“Then I’ll go ask him for it.”
Julia Masterson laughed, not pleasantly. “He won’t give it to you.”
“Why?”
“Because then he’d have to give all the rest of us our money back too. It’s all locked up in his safe, every bit of gold and silver and cash money. Even most of the jewelry. Anytime someone got sick, he offered to lock up their valuables until they got better. Gave them a paper receipt, even. It wasn’t until folks started taking those papers to him and asking for their money that we realized what he’d done. He took over the whole town in the middle of our misery, and we let him.”

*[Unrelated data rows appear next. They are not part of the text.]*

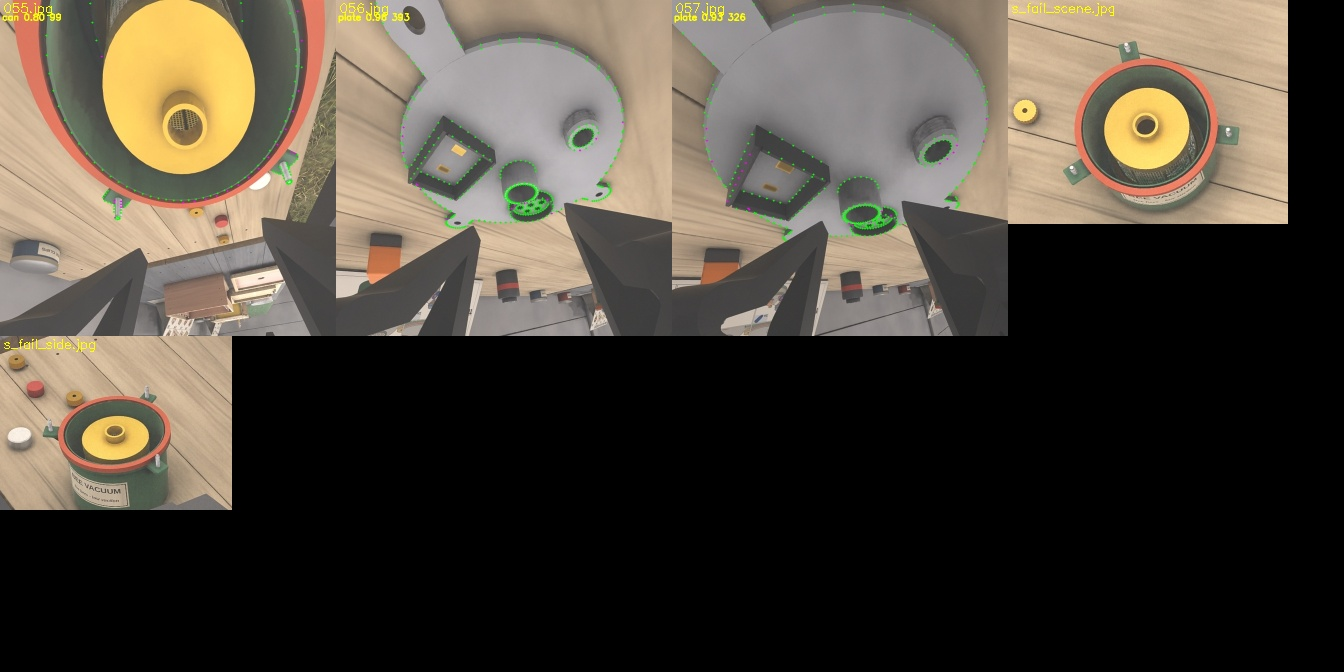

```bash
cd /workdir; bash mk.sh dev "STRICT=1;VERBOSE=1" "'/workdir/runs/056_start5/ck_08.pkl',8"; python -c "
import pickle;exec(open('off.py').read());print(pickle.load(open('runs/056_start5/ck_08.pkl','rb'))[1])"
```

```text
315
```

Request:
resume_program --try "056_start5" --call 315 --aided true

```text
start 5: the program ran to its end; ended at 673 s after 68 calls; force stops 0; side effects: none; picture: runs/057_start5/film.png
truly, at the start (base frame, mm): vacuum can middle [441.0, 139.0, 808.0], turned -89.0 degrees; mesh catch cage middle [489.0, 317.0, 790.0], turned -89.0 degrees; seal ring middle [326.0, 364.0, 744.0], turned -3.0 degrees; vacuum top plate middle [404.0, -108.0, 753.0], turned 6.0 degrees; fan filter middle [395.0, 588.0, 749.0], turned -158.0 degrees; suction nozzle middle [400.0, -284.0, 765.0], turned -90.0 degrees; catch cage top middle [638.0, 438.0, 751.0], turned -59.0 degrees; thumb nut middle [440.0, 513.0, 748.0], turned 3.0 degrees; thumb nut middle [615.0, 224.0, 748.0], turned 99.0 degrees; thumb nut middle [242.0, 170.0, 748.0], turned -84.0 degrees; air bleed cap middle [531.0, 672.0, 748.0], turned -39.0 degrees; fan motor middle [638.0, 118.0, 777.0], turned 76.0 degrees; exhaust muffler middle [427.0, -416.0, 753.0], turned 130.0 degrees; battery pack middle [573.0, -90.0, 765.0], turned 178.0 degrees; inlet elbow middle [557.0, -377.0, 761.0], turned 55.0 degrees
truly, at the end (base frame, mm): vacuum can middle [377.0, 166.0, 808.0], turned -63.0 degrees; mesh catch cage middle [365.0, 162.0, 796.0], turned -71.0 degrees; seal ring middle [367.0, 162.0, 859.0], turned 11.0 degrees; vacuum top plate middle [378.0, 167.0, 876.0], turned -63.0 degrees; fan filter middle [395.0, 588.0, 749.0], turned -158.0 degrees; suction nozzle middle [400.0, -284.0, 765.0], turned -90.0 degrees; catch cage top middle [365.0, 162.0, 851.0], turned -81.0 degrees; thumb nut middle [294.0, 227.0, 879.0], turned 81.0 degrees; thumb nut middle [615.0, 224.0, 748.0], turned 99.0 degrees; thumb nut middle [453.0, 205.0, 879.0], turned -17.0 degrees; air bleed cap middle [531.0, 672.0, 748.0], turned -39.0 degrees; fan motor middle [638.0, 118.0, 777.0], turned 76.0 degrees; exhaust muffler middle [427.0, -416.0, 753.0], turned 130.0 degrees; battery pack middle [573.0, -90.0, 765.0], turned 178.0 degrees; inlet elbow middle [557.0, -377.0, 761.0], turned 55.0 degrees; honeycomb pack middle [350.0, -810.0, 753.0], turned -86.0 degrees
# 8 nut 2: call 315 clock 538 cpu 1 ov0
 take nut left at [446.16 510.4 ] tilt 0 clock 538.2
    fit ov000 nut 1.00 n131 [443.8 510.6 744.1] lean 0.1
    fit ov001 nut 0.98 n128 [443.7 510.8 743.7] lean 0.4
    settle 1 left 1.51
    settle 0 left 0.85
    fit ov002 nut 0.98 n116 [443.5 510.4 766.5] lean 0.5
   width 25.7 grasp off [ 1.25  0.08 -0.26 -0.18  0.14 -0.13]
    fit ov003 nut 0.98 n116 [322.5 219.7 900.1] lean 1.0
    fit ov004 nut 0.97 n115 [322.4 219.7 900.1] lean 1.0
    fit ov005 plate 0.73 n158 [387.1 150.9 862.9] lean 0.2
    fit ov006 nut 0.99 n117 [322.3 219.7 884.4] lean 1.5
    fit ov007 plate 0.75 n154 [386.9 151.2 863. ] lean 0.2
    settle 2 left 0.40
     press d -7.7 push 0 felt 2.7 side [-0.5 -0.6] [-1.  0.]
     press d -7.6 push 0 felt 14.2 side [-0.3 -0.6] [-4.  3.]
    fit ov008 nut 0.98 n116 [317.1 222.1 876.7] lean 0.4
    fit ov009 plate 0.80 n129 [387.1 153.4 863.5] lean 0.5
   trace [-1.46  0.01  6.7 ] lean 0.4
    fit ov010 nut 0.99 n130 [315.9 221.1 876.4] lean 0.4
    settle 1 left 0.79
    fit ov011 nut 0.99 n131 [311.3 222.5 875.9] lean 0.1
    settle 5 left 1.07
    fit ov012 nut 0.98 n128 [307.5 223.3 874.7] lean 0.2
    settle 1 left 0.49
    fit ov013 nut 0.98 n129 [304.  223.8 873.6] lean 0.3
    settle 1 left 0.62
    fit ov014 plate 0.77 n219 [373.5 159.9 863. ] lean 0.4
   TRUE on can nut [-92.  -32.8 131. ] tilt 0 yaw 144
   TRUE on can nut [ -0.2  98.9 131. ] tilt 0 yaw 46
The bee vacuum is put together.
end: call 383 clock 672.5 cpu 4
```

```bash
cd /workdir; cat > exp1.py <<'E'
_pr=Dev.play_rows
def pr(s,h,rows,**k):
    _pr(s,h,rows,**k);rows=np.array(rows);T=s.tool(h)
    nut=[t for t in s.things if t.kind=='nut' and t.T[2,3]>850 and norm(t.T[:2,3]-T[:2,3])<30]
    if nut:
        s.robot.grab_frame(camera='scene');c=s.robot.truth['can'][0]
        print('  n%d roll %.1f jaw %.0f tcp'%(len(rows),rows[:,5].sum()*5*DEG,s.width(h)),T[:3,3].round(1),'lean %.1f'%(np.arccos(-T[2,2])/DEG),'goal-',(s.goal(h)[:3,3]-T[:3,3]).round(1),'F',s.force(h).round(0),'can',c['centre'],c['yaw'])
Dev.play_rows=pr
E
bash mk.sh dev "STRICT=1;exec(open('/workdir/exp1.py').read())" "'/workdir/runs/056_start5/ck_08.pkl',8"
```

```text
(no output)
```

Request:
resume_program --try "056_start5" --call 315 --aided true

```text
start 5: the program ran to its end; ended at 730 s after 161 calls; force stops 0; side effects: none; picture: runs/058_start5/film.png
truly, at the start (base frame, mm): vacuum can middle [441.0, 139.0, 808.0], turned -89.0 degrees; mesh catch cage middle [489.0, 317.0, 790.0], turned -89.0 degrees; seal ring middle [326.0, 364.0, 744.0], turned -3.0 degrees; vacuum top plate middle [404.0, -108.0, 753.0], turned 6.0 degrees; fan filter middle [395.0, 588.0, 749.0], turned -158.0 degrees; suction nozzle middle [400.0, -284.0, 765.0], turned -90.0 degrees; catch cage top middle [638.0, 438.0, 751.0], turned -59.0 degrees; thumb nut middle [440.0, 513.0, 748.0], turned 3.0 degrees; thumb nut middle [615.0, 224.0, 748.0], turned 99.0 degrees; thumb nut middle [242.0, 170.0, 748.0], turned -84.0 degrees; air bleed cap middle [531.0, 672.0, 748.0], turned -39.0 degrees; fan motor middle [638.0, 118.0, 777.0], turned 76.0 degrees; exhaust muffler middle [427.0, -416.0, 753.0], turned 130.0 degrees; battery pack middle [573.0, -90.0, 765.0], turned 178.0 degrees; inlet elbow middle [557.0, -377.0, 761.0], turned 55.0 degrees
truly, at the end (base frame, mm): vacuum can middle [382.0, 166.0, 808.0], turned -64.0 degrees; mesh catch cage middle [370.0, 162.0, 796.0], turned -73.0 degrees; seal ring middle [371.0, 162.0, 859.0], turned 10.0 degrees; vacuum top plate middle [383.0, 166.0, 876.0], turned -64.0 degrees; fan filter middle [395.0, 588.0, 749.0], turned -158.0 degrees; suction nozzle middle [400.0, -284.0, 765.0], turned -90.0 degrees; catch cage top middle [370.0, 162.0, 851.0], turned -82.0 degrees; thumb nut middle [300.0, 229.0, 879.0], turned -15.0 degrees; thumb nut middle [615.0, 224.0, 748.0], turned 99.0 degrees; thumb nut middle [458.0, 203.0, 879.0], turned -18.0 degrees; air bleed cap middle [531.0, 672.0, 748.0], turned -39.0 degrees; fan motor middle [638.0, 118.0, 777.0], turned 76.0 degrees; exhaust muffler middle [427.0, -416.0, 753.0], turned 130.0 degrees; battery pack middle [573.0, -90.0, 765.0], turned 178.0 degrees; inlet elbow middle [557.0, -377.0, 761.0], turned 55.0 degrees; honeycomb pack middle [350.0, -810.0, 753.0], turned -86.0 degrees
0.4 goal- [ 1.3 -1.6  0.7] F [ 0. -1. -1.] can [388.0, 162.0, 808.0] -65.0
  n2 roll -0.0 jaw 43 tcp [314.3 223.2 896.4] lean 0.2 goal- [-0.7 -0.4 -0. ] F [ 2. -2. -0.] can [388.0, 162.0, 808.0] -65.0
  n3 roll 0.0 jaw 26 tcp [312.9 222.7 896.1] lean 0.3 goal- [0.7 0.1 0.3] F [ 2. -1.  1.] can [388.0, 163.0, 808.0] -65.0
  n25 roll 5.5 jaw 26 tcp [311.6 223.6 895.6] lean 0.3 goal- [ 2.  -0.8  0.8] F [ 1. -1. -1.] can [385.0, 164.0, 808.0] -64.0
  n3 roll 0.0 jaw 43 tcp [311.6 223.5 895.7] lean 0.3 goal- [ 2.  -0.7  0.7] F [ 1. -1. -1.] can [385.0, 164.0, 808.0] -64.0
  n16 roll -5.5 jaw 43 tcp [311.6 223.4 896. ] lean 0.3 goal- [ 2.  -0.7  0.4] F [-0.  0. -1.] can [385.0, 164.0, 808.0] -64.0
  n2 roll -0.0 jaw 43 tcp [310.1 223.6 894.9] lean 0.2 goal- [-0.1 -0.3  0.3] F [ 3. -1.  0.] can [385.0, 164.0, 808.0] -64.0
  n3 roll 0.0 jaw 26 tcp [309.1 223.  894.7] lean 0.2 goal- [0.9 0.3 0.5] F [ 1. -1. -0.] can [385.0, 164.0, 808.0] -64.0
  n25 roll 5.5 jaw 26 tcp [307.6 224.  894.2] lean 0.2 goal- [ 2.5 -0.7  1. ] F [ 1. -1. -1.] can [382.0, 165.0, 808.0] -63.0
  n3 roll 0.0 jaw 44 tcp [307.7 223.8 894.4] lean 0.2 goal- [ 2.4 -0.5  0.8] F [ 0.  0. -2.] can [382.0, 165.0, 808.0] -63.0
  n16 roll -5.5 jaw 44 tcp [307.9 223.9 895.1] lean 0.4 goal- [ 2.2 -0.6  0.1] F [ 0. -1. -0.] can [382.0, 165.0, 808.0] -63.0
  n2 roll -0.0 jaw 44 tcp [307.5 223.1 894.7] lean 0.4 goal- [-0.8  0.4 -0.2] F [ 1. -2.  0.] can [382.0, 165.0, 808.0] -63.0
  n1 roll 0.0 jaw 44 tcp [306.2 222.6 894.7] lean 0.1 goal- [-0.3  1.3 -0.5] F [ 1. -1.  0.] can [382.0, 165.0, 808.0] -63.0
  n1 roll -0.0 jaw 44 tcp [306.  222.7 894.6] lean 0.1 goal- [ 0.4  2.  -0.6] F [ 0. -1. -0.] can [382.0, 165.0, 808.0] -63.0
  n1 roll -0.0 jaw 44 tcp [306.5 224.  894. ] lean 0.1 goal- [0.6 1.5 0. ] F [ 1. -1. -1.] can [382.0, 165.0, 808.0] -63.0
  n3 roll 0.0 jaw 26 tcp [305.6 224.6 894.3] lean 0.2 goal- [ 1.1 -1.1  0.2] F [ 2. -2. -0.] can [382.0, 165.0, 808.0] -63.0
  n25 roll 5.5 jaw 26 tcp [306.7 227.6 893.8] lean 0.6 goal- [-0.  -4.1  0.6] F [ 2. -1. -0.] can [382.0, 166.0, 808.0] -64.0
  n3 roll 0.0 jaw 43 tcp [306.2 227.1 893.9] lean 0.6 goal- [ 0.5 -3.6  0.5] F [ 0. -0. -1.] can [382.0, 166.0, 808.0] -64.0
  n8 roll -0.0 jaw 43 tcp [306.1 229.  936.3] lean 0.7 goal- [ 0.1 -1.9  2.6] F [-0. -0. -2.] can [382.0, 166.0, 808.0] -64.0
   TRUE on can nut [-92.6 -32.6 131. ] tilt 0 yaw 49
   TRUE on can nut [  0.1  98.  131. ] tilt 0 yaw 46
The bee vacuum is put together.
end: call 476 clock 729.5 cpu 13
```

The irritation Hansen had harbored earlier flared up again, mixing potently with his grief to form an anger that blazed so high it left him breathless. “We’ll see about this.”
This time when he entered the saloon, Hansen let the door bang against the wall and drift half closed while he stalked straight up to the bar, O’Rourke’s saddlebags over one shoulder. Most of the same men lingered, still looking like they’d gotten whupped for asking for another bowl of gruel. He understood the meaning behind their appearances now.
“Welcome back,” Carter said from behind the bar. He raised one eyebrow and waited.
“You have something of mine,” Hansen said. “My friend asked you to hold it for me until I could come claim it. I’m here now.” The short walk from Doc Masterson’s had cooled his temper enough to remind him that requesting the gold reasonably might work. He had only an unknown woman’s word that Carter wouldn’t simply give him O’Rourke’s legacy when he asked for it. Sure, Julia Masterson talked what sounded like good sense, but she could have some reason for wanting to set a powerful-looking stranger against the bartender. People had been known to trick others into settling grudges for them before this.
“Is that so? Was it this man you mentioned earlier?”
“O’Rourke. Seamus O’Rourke.”
“What makes you think he left something here for you?”
“This.” Hansen pulled his letter out again and held it up for Carter to read.
Carter glanced at it. “And what does that prove?”
“That O’Rourke left something for me here.”
“But it doesn’t say anything about me.”
“No, Mrs. Masterson filled in that detail. She was with my friend when he died.”
“Ahh.” Carter shrugged. “We’ve had a lot of deaths here, stranger. I’m sorry I can’t remember them all.”
From the corner, a man said, “Come down off your fine horse, Carter. Seamus O’Rourke was that trapper who drifted in about the time we was finally getting better.”
Hansen turned a little so he could see the speaker, but still see Carter too. “You met him?”
“I helped carry him to Doc’s from the livery when he took sick,” answered the man.
“Thank you.” He wished he knew better, stronger words to show his gratitude.
“Only decent thing to do. Most of us do remember what that means. Most of us.”
Hansen faced the bartender. “How about it? Does that jog your memory any?” He stood tall, trusting his height and build to lend his words weight.
Carter nodded slowly. “A fur trapper, yes. Yes, I do remember him.” He offered his mustache-lifting grimace of a smile again. “I’m sorry, but I have no proof that anything he may have entrusted to me was meant for you.”
“What about this letter?”
“Anyone could have intercepted it. You say you’re the man mentioned, but can you prove it? I can’t hand over valuables on your say-so alone.”
“McDonald over at Fort Connah knows me. Would you believe him?”
“Well, yes, I suppose if you can’t trust the word of a Hudson’s Bay man, who can you trust?” Carter folded his arms. “Of course, you have no proof that O’Rourke wrote that letter. You could have written it yourself.”
Hansen tucked away his letter slowly, making a great effort not to seize Carter by the shirt front and shake him until his mustache wilted and his eyes rolled. He didn’t even trust himselfnot to cuss the man out if he spoke, so he left the saloon without another word.
Behind him, he heard the same dry cough that thinly disguised a laugh.